L’alliance américaine
L’océan Pacifique est l'un des espaces où Taïwan dispose du plus de soutien, mais le changement d'alliance de l’archipel permet à la Chine de déstabiliser ses rivaux et de leur faire concurrence. Selon le directeur de l’Observatoire de l’Asie de l’Est de l’Université du Québec à Montréal, Ting-Sheng Lin : «Si les petites îles du Pacifique ont traditionnellement fait affaire avec Taïwan, c’est que les Américains les ont encouragés à le faire en apportant une aide financière importante. Alors si la Chine a décidé d’intervenir davantage actuellement, c’est parce qu'il y a un réchauffement des relations entre Taïwan et les États-Unis.
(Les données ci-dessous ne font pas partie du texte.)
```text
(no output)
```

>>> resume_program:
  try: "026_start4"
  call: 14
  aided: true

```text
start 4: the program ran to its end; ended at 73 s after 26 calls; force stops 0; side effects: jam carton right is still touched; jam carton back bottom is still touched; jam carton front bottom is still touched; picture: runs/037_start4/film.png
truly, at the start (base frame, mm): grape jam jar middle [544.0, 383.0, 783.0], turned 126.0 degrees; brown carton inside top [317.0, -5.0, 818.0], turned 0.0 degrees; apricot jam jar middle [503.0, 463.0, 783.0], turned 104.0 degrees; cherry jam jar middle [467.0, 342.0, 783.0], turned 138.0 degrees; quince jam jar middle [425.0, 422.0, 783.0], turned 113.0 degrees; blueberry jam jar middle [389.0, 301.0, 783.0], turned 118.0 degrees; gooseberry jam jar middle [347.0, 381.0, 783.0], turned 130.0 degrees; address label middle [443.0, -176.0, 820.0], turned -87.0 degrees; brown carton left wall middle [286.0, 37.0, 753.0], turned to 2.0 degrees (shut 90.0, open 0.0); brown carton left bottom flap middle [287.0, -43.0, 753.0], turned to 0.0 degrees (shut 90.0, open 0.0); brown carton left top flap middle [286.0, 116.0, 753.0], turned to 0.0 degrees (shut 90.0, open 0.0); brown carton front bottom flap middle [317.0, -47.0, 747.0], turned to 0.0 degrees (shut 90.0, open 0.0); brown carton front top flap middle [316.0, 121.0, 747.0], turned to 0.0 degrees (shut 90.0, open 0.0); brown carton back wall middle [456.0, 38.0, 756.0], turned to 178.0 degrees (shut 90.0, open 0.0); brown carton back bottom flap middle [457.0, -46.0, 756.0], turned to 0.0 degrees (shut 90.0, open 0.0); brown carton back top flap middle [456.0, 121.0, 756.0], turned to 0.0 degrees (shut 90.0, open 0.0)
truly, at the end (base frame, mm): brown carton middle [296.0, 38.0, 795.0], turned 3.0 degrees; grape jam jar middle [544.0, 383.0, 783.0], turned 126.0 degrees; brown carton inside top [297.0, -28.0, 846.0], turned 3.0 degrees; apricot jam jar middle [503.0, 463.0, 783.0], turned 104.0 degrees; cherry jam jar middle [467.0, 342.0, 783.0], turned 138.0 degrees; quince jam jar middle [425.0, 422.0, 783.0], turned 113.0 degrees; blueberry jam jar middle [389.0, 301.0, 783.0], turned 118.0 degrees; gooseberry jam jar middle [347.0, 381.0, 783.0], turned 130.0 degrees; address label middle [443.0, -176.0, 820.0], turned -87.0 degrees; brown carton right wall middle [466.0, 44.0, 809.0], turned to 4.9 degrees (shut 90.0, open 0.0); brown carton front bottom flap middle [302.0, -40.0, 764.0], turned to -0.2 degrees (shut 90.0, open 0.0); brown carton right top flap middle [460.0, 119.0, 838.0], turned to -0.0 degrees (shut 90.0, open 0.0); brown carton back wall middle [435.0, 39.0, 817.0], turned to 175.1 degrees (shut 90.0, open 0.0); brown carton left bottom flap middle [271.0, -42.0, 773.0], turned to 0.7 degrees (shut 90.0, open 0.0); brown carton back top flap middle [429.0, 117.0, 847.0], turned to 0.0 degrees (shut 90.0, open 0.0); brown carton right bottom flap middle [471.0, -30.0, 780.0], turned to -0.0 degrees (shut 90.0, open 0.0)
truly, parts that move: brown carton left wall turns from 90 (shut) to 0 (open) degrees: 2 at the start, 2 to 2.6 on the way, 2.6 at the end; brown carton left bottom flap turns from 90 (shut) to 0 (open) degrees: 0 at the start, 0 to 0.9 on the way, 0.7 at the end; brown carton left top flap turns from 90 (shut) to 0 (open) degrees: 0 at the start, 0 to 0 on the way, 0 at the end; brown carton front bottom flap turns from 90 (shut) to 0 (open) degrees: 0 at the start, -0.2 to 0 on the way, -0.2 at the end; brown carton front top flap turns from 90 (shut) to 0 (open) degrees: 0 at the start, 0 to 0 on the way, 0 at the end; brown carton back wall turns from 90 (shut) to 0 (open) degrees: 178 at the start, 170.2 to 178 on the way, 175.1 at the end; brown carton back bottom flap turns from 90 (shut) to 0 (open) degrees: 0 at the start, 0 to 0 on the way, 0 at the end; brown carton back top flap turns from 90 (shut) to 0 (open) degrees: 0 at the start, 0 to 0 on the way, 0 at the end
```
La Chine veut punir Taïwan.» En janvier 2020, les Taïwanais devront aller voter, et la perte d’un allié serait très grave pour un gouvernement au pouvoir, ajoute M. Lin.
Les États-Unis reconnaissent eux aussi l'existence d’une seule Chine. Toutefois, avec la rivalité grandissante entre Washington et Pékin, les récentes décisions prises par le gouvernement de Donald Trump révèlent une stratégie de soutien envers Taïwan, afin de défendre le territoire contre les pressions chinoises. Cette réalité a commencé à se faire voir en mars 2018 à l’intérieur du Taiwan Travel Act, une loi du Congrès américain qui encourage les hauts dirigeants américains à visiter leurs homologues taïwanais. Elle s’accentue depuis juillet dernier, lorsque Washington a offert 2,2 milliards de dollars en armement à l’État insulaire pour moderniser ses équipements.
Quant à Taïwan, elle a dû assumer le choix des îles Salomon et couper tous ses liens diplomatiques avec l’archipel. Bien que ce soit un coup dur à encaisser pour Taïwan, il ne sera pas fatal. Son réseau diplomatique contribue surtout à lui donner une voix et une certaine légitimité dans les organisations multilatérales, telles que l’Organisation des Nations unies, où elle n’est toujours pas représentée. Cependant, si Taïwan a pu jouir d’une souveraineté durable jusqu’à aujourd’hui, c’est principalement grâce au soutien économique et militaire américain.